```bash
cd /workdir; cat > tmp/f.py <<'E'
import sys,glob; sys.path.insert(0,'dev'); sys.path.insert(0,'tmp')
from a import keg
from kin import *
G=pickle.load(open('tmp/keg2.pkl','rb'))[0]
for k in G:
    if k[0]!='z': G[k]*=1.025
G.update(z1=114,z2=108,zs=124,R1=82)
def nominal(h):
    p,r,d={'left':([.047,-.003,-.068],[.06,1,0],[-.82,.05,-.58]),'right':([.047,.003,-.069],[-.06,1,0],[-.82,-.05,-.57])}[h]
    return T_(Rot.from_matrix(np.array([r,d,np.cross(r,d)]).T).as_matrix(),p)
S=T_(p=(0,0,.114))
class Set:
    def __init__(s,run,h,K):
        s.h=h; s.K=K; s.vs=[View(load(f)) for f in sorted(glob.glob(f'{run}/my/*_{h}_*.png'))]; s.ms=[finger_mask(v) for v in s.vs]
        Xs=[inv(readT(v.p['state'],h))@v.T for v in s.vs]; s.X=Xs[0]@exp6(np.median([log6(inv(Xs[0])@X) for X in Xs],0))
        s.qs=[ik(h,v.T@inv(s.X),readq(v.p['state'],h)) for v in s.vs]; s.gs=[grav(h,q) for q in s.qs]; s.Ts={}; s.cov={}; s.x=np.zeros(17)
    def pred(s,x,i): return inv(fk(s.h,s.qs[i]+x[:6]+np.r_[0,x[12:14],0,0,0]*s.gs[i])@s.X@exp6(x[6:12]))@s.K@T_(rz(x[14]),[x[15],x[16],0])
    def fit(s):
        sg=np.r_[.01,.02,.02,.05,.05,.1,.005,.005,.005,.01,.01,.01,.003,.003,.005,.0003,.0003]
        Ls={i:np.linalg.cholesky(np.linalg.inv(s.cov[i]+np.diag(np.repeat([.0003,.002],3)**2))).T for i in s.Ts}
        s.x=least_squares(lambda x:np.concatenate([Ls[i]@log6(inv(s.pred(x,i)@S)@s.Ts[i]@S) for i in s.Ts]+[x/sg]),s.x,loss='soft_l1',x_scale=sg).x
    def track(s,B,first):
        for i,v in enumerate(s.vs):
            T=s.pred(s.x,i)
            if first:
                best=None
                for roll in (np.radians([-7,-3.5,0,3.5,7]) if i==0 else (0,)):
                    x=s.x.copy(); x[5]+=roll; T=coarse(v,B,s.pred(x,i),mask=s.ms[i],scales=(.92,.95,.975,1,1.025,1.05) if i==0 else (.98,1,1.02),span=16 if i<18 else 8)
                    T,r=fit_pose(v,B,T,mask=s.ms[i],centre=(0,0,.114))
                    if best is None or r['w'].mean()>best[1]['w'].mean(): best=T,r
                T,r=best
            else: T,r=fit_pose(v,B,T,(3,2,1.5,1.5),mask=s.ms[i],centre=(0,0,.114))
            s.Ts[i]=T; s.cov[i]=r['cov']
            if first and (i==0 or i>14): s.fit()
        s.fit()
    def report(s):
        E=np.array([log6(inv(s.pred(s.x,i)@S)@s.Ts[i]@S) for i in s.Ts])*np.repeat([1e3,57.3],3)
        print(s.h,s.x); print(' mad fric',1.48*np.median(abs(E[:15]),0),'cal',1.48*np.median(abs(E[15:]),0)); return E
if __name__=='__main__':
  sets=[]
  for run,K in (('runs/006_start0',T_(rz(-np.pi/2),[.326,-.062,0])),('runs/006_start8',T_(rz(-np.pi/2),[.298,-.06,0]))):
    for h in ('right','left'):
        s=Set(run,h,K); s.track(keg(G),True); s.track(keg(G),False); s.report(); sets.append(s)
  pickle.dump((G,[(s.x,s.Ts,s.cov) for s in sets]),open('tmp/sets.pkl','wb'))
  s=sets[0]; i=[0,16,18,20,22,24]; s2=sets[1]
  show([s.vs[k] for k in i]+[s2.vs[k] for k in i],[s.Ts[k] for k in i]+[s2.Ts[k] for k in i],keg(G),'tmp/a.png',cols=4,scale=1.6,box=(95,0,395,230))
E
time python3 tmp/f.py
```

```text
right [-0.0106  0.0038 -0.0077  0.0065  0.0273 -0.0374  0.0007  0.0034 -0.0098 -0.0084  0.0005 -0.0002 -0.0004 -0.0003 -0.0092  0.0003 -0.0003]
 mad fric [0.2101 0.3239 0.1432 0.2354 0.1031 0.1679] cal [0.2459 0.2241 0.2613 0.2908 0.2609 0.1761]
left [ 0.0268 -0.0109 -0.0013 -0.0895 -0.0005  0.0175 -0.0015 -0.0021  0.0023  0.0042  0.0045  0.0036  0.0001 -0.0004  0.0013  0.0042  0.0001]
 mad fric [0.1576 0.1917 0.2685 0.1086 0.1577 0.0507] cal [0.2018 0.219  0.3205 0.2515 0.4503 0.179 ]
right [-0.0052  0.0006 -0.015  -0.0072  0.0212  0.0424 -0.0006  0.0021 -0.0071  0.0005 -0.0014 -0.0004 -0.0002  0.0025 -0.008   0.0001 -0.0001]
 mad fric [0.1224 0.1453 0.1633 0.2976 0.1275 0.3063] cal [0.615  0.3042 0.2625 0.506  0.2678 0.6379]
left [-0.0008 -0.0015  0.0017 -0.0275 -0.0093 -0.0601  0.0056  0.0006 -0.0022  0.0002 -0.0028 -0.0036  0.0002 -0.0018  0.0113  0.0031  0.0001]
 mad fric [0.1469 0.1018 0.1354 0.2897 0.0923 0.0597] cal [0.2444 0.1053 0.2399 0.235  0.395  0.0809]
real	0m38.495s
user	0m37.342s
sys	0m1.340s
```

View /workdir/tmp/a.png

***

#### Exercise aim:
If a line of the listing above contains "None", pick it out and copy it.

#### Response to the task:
                best=None
                    if best is None or r['w'].mean()>best[1]['w'].mean(): best=T,r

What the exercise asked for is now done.